The energy waveform electrocardiogram (ewECG) uses continuous wavelet transform (CWT) based signal processing to provide time-based Fourier Transform frequency domain information of the acquired ECG signal. This is a feasible screening tool as the 12-lead ECG is a standard test and no additional expertise is required and the ewECG waveform is simply post-acquisition signal processing that takes a few seconds. ewECG extracted features have been shown to be key machine learning model features that improve overall model performance above and beyond conventional ECG features for machine learning models built to be predictive for LV diastolic dysfunction [12, 13] and more recently SBHF in a community population at risk of HF [14]. However, although patients with T2DM have a heightened risk of HF, this is heterogeneous, with systolic as well as diastolic dysfunction being involved [15]. Accordingly, in order to determine an effective way to screen for SBHF and guide clinicians on those who required further echocardiogram, we used machine learning algorithms to develop a DM-specific screening model based on ewECG data to identify SBHF among asymptomatic patients and compare its performance with conventional clinical HF risk indicators in NT-proBNP and the ARIC HF risk score.

Methods

Study design and setting

The training dataset comprised asymptomatic participants with T2DM from the Determining the Effect of Dapagliflozin on Preventing Heart Failure in Patients with Type 2 Diabetes (LEAVE-DM, ACTRN 12619001393145) trial. These community-based participants were aged ≥ 65 years recruited from Melbourne but excluded those with: (i) moderate or severe valvular heart disease; (ii) history of HF or hypertrophic cardiomyopathy; (iii) currently undergoing therapy with SGLT2 inhibitors or GLP-1 receptor agonist; (iv) systolic blood pressure < 110 mmHg; (v) estimated glomerular filtration rate < 45 mL/min/1.73 m2; (vi) baseline New York Heart Association (NYHA) classification > 2 and (vii) oncologic life expectancy < 12 months.

The validation dataset comprised participants with T2DM In the Victorian Study of Echocardiographic Detection of Left Ventricular Dysfunction (Vic-ELF, ACTRN 12617000116325). This community-based study recruited participant aged ≥ 65 years with at least one of the following HF risk factors: (i) obesity (body mass index ≥ 30 kg/m2), (ii) diagnosed T2DM, or (iii) hypertension (systolic blood pressure ≥ 140 mmHg or on hypertensive medication). Exclusion criteria included LV ejection fraction ≤ 40%, symptomatic HF, known coronary artery disease (CAD), moderate or severe valvular heart disease, renal impairment and symptoms of HF.

Participant characteristics

Participants’ baseline characteristics such as age, sex, blood pressure, heart rate and body mass index (BMI) are summarised in Table 1. Risk factors for HF such as hypertension, peripheral vascular disease and family history of coronary artery disease (CAD) and HF were also included. In addition, the Charlson Comorbidity Index (CCI) and ARIC HF risk score were calculated to evaluate the severity of comorbidities and 4-year risk of incident symptomatic HF, respectively. Participants’ NT-proBNP levels were also measured.

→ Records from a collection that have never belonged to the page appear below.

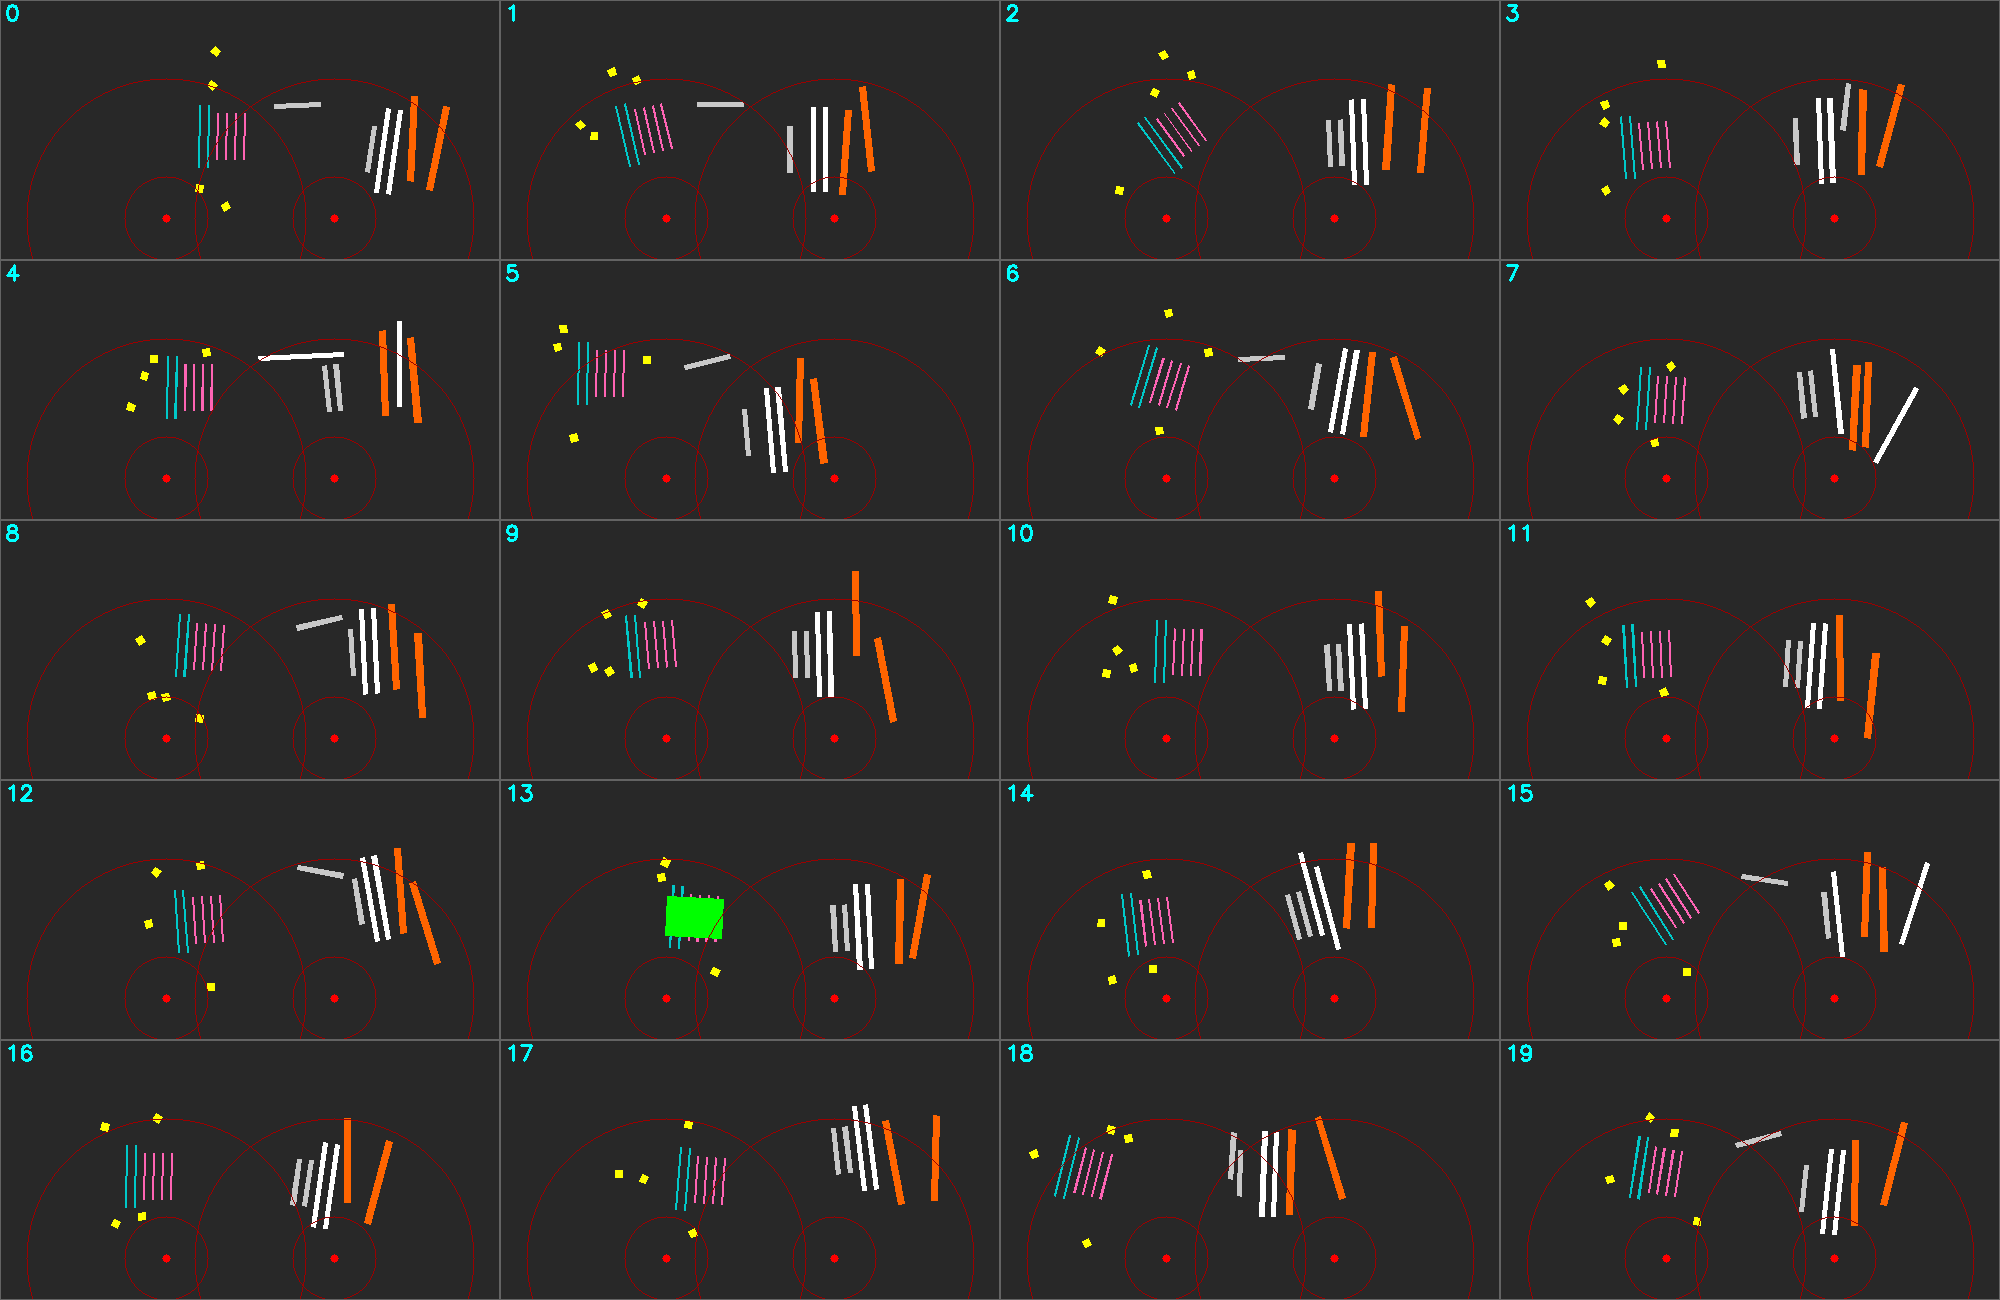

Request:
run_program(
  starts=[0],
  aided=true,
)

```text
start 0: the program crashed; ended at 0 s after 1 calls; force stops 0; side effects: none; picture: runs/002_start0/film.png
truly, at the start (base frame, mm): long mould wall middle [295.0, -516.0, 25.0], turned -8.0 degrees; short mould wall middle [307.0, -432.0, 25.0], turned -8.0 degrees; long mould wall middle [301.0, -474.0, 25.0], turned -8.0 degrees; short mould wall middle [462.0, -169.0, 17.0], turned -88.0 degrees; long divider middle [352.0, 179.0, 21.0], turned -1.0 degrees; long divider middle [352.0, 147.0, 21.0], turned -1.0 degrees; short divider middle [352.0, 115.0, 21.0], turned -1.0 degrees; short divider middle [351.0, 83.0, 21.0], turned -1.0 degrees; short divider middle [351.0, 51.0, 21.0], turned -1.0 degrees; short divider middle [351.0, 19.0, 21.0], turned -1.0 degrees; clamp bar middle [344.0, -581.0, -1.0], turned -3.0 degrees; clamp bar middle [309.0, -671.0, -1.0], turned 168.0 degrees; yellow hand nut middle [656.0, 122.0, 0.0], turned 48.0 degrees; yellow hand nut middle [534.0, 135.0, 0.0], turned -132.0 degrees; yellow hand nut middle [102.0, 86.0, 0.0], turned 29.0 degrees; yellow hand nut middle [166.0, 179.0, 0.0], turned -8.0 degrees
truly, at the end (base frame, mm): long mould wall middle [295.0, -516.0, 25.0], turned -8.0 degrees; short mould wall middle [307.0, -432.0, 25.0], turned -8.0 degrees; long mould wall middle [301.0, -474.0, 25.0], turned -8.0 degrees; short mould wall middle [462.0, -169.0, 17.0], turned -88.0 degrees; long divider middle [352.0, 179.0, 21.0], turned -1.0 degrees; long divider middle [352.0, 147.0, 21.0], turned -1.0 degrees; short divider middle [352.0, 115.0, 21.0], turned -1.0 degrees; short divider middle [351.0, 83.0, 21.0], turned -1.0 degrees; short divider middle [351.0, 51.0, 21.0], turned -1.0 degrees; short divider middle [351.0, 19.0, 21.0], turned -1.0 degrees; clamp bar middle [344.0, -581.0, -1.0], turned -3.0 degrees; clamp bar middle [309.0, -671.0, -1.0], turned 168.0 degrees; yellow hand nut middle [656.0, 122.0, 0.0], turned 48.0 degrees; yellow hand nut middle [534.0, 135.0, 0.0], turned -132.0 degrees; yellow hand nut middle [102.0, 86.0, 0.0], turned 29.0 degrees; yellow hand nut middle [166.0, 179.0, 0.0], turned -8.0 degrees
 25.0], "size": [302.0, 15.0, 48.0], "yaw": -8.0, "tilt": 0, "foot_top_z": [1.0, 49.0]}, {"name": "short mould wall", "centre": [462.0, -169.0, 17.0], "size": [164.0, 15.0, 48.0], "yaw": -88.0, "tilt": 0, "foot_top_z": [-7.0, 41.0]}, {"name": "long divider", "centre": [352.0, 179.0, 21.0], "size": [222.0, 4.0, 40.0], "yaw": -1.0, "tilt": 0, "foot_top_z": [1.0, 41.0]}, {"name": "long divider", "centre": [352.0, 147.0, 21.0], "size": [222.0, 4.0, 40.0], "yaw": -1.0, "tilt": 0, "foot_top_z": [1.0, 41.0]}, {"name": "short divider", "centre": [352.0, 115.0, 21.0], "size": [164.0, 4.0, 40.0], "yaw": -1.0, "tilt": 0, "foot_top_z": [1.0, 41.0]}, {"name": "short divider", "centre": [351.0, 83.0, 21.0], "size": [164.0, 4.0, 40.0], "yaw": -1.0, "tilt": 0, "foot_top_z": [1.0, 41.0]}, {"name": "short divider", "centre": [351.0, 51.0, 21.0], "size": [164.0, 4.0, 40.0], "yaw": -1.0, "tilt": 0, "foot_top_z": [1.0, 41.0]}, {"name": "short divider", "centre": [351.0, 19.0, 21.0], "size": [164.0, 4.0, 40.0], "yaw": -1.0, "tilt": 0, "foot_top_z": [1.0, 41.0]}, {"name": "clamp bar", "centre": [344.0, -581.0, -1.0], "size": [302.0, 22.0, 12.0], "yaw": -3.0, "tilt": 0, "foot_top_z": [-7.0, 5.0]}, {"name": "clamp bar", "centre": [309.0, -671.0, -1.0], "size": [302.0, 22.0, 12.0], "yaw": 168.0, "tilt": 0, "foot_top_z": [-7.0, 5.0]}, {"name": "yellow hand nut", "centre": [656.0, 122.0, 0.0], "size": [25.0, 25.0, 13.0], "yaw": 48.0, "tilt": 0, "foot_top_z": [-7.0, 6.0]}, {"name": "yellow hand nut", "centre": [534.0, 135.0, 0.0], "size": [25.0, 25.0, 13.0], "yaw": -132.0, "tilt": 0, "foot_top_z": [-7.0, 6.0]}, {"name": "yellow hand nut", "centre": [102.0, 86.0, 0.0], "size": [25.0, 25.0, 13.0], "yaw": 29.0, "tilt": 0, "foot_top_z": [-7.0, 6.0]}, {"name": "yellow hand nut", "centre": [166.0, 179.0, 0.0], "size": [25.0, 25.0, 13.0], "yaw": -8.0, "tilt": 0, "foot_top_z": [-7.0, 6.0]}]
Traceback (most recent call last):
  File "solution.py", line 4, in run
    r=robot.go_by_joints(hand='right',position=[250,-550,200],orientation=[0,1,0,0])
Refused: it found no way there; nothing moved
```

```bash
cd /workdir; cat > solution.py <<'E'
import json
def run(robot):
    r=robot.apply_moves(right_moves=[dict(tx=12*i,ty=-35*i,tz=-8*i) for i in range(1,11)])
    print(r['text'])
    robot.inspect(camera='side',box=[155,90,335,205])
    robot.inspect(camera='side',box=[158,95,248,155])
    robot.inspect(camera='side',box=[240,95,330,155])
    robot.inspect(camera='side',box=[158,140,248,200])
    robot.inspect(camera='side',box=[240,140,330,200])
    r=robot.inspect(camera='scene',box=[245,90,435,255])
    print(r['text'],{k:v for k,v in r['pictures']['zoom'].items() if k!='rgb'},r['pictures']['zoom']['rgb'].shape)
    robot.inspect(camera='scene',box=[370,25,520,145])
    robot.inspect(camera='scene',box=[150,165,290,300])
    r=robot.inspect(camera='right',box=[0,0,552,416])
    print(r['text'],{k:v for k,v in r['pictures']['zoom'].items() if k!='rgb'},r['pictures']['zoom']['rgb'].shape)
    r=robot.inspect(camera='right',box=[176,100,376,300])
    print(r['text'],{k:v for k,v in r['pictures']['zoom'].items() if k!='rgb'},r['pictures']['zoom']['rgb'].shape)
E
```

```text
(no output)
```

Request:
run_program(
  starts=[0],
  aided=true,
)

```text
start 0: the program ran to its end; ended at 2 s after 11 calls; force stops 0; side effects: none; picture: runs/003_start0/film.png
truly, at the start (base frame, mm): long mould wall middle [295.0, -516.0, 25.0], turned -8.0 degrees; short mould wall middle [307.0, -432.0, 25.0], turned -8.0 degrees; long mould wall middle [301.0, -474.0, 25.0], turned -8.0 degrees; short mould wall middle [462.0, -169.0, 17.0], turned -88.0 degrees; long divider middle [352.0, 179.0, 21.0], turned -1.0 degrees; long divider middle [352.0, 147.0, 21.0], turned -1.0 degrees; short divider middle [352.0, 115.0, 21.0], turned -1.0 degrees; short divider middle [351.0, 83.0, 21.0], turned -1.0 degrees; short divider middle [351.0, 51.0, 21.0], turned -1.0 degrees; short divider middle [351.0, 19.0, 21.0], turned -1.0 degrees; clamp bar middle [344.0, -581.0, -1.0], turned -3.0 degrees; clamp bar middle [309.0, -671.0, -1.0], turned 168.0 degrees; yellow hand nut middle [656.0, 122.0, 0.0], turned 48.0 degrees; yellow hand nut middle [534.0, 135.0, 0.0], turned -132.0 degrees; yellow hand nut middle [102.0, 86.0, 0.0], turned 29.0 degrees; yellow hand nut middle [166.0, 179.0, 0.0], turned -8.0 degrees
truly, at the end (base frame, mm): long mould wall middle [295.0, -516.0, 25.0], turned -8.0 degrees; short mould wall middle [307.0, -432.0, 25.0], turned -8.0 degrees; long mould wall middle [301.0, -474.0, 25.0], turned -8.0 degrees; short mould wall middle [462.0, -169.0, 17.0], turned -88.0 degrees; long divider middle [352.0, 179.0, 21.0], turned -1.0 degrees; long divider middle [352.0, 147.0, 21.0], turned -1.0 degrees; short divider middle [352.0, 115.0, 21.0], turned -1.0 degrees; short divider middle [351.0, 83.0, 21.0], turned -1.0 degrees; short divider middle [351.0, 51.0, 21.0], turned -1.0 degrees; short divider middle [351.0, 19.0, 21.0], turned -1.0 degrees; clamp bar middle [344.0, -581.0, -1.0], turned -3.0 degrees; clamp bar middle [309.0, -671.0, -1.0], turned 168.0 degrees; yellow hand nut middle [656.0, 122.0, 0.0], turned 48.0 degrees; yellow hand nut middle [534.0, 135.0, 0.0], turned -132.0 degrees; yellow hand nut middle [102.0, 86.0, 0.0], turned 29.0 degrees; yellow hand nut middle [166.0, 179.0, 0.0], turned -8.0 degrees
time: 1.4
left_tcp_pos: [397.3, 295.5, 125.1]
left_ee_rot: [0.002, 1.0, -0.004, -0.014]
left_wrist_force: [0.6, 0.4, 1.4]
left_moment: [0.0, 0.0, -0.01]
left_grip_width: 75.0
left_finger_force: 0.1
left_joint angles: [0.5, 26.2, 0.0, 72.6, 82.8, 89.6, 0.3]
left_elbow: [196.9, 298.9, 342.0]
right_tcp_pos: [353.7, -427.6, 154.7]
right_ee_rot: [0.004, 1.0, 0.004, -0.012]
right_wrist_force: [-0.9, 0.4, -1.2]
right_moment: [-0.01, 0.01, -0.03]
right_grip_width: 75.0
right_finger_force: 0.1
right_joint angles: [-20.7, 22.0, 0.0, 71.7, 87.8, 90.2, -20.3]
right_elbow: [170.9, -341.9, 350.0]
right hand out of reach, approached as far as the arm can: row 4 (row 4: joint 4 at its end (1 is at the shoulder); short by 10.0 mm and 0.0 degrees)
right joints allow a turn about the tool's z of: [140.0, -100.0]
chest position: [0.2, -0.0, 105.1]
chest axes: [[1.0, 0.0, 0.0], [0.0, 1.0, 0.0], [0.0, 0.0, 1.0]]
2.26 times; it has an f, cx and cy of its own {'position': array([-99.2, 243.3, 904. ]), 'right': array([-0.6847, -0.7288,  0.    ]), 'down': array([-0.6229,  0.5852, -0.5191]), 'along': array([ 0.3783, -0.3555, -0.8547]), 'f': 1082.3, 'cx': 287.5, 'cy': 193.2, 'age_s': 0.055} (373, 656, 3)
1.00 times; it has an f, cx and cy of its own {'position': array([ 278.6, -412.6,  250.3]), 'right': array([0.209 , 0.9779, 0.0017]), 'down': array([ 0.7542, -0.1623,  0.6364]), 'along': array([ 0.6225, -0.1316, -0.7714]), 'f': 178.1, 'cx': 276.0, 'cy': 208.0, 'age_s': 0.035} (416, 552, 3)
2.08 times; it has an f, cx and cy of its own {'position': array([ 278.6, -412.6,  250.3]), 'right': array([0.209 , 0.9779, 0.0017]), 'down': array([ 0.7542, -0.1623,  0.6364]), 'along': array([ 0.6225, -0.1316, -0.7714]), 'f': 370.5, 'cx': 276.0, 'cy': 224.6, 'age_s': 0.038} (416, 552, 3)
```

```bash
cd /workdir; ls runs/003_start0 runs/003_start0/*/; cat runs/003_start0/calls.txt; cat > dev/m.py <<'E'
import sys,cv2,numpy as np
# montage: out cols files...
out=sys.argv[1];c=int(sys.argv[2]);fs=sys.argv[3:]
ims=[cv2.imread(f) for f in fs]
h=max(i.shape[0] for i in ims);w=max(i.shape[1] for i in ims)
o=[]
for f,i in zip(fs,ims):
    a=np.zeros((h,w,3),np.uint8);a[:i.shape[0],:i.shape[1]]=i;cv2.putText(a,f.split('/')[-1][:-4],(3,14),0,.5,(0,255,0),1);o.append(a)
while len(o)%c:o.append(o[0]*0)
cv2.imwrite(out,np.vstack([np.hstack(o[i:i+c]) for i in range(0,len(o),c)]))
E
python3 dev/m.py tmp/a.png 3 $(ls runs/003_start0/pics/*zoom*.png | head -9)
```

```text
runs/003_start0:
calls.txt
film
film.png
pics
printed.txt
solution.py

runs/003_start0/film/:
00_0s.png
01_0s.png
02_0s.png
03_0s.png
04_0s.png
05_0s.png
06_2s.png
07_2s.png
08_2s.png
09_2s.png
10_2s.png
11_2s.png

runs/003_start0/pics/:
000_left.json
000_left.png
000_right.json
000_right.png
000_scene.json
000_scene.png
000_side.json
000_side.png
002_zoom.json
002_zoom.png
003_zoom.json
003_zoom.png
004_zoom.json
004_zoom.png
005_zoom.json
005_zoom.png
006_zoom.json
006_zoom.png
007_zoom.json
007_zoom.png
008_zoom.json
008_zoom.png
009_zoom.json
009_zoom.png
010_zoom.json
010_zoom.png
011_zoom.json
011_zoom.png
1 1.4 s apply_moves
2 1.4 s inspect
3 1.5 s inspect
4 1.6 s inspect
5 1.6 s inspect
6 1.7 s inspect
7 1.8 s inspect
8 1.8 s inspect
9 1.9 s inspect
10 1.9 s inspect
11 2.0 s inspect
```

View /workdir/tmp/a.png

Table 1 Baseline characteristics

ewECG

Participants underwent ewECG evaluation using a commercially-available conventional 12-lead ECG device with additional signal processing to provide the ewECG waveform (MyoVista version 2.0, HeartSciences, Southlake, Texas). This ECG signal is deconstructed and presented in an energy scalogram which illustrates the distribution of energy over time and frequency, known as the “energy waveform”. Energy is expressed as coefficients that represent the agreement between wavelet and signal at different scales, rather than discrete energy measurements [13]. Fourier based signal processing is used extensively in medical devices to improve diagnostic performance. An example is the use of Fourier based Doppler signal processing to assess blood flow in echocardiography. A proprietary software generates a total of 643 CWT features at specific points throughout the cardiac cycle. The ewECG interface also provides a standard 12-lead ECG trace and an automated diagnostic interpretation based on the University of Glasgow 12-lead ECG interpretive analysis algorithm, offering both quantitative parameters and qualitative interpretations [16]. These CWT features are combined with conventional measurements to provide 1124 parameters (Additional file 1: Table S1).

Echocardiography

A transthoracic 2-dimensional and Doppler echocardiographic study was performed among using standard equipment (ACUSON SC2000, Siemens Healthcare USA, Mountain View, California and GE E95 ultrasound device, GE Healthcare, Chicago, Illinois, United States) and transducer (4V1c, 1.25 to 4.5 MHz; 4Z1c, 1.5 to 3.5 MHz) in accordance with the American Society of Echocardiography guidelines. Subclinical LV systolic function was assessed with GLS computed using speckle tracking (Syngo VVI; Siemens Healthcare USA) [17]. Diastolic function was assessed from transmitral flow (peak early [E] and late diastolic velocity E/A ratio), mitral annular early diastolic velocities (e′) and E/e′ ratio, left atrial volume index (LAVi) indexed to body surface area, and tricuspid regurgitation velocity [18].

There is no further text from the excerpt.